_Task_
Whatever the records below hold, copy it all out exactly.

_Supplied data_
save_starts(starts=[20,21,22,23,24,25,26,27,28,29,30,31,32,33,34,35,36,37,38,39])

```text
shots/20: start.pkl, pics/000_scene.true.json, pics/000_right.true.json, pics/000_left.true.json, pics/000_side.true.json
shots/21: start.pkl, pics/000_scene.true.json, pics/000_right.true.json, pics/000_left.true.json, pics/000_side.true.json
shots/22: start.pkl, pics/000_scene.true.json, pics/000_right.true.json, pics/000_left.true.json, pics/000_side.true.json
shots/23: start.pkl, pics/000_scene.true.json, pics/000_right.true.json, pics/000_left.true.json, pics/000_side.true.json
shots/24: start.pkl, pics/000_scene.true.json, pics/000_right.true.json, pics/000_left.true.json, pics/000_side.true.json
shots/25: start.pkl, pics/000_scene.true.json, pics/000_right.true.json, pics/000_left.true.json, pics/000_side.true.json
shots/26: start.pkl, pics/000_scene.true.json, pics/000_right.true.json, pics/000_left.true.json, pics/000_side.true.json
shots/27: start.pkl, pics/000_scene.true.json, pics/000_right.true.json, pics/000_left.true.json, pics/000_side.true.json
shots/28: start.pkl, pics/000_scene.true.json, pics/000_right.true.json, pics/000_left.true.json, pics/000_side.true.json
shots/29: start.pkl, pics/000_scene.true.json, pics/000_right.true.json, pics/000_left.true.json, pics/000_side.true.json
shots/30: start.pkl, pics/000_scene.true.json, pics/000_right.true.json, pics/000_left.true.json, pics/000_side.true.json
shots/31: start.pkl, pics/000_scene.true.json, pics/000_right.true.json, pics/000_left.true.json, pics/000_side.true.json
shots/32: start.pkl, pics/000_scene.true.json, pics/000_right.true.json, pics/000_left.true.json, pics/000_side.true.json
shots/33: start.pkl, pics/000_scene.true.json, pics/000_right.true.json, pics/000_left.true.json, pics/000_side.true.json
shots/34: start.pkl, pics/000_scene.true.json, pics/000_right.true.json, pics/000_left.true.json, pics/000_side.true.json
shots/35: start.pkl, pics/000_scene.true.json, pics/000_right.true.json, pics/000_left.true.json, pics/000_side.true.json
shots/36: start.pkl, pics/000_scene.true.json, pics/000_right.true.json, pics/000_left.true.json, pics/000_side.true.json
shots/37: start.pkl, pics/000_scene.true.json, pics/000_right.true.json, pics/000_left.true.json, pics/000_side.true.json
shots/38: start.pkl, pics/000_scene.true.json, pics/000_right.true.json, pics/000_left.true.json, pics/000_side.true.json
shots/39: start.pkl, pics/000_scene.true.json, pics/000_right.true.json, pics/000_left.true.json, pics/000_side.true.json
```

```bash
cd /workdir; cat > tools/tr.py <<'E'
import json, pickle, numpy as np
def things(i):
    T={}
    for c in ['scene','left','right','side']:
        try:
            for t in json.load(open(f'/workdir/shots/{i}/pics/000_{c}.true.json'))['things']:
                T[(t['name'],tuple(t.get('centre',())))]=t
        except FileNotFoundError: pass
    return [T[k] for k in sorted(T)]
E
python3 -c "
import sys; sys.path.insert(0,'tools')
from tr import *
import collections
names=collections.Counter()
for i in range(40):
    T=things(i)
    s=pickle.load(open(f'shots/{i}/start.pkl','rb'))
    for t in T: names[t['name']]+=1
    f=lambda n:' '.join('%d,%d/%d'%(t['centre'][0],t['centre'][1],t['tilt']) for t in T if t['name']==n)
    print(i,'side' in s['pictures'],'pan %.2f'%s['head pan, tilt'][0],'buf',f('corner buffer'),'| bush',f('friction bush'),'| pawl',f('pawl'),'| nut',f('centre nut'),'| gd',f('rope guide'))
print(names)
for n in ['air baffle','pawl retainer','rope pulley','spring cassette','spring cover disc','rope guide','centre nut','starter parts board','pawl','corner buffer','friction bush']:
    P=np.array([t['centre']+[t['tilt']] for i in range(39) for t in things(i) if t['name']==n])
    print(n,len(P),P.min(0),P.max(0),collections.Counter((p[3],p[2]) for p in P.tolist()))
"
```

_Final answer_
save_starts(starts=[20,21,22,23,24,25,26,27,28,29,30,31,32,33,34,35,36,37,38,39])

```text
shots/20: start.pkl, pics/000_scene.true.json, pics/000_right.true.json, pics/000_left.true.json, pics/000_side.true.json
shots/21: start.pkl, pics/000_scene.true.json, pics/000_right.true.json, pics/000_left.true.json, pics/000_side.true.json
shots/22: start.pkl, pics/000_scene.true.json, pics/000_right.true.json, pics/000_left.true.json, pics/000_side.true.json
shots/23: start.pkl, pics/000_scene.true.json, pics/000_right.true.json, pics/000_left.true.json, pics/000_side.true.json
shots/24: start.pkl, pics/000_scene.true.json, pics/000_right.true.json, pics/000_left.true.json, pics/000_side.true.json
shots/25: start.pkl, pics/000_scene.true.json, pics/000_right.true.json, pics/000_left.true.json, pics/000_side.true.json
shots/26: start.pkl, pics/000_scene.true.json, pics/000_right.true.json, pics/000_left.true.json, pics/000_side.true.json
shots/27: start.pkl, pics/000_scene.true.json, pics/000_right.true.json, pics/000_left.true.json, pics/000_side.true.json
shots/28: start.pkl, pics/000_scene.true.json, pics/000_right.true.json, pics/000_left.true.json, pics/000_side.true.json
shots/29: start.pkl, pics/000_scene.true.json, pics/000_right.true.json, pics/000_left.true.json, pics/000_side.true.json
shots/30: start.pkl, pics/000_scene.true.json, pics/000_right.true.json, pics/000_left.true.json, pics/000_side.true.json
shots/31: start.pkl, pics/000_scene.true.json, pics/000_right.true.json, pics/000_left.true.json, pics/000_side.true.json
shots/32: start.pkl, pics/000_scene.true.json, pics/000_right.true.json, pics/000_left.true.json, pics/000_side.true.json
shots/33: start.pkl, pics/000_scene.true.json, pics/000_right.true.json, pics/000_left.true.json, pics/000_side.true.json
shots/34: start.pkl, pics/000_scene.true.json, pics/000_right.true.json, pics/000_left.true.json, pics/000_side.true.json
shots/35: start.pkl, pics/000_scene.true.json, pics/000_right.true.json, pics/000_left.true.json, pics/000_side.true.json
shots/36: start.pkl, pics/000_scene.true.json, pics/000_right.true.json, pics/000_left.true.json, pics/000_side.true.json
shots/37: start.pkl, pics/000_scene.true.json, pics/000_right.true.json, pics/000_left.true.json, pics/000_side.true.json
shots/38: start.pkl, pics/000_scene.true.json, pics/000_right.true.json, pics/000_left.true.json, pics/000_side.true.json
shots/39: start.pkl, pics/000_scene.true.json, pics/000_right.true.json, pics/000_left.true.json, pics/000_side.true.json
```

```bash
cd /workdir; cat > tools/tr.py <<'E'
import json, pickle, numpy as np
def things(i):
    T={}
    for c in ['scene','left','right','side']:
        try:
            for t in json.load(open(f'/workdir/shots/{i}/pics/000_{c}.true.json'))['things']:
                T[(t['name'],tuple(t.get('centre',())))]=t
        except FileNotFoundError: pass
    return [T[k] for k in sorted(T)]
E
python3 -c "
import sys; sys.path.insert(0,'tools')
from tr import *
import collections
names=collections.Counter()
for i in range(40):
    T=things(i)
    s=pickle.load(open(f'shots/{i}/start.pkl','rb'))
    for t in T: names[t['name']]+=1
    f=lambda n:' '.join('%d,%d/%d'%(t['centre'][0],t['centre'][1],t['tilt']) for t in T if t['name']==n)
    print(i,'side' in s['pictures'],'pan %.2f'%s['head pan, tilt'][0],'buf',f('corner buffer'),'| bush',f('friction bush'),'| pawl',f('pawl'),'| nut',f('centre nut'),'| gd',f('rope guide'))
print(names)
for n in ['air baffle','pawl retainer','rope pulley','spring cassette','spring cover disc','rope guide','centre nut','starter parts board','pawl','corner buffer','friction bush']:
    P=np.array([t['centre']+[t['tilt']] for i in range(39) for t in things(i) if t['name']==n])
    print(n,len(P),P.min(0),P.max(0),collections.Counter((p[3],p[2]) for p in P.tolist()))
"
```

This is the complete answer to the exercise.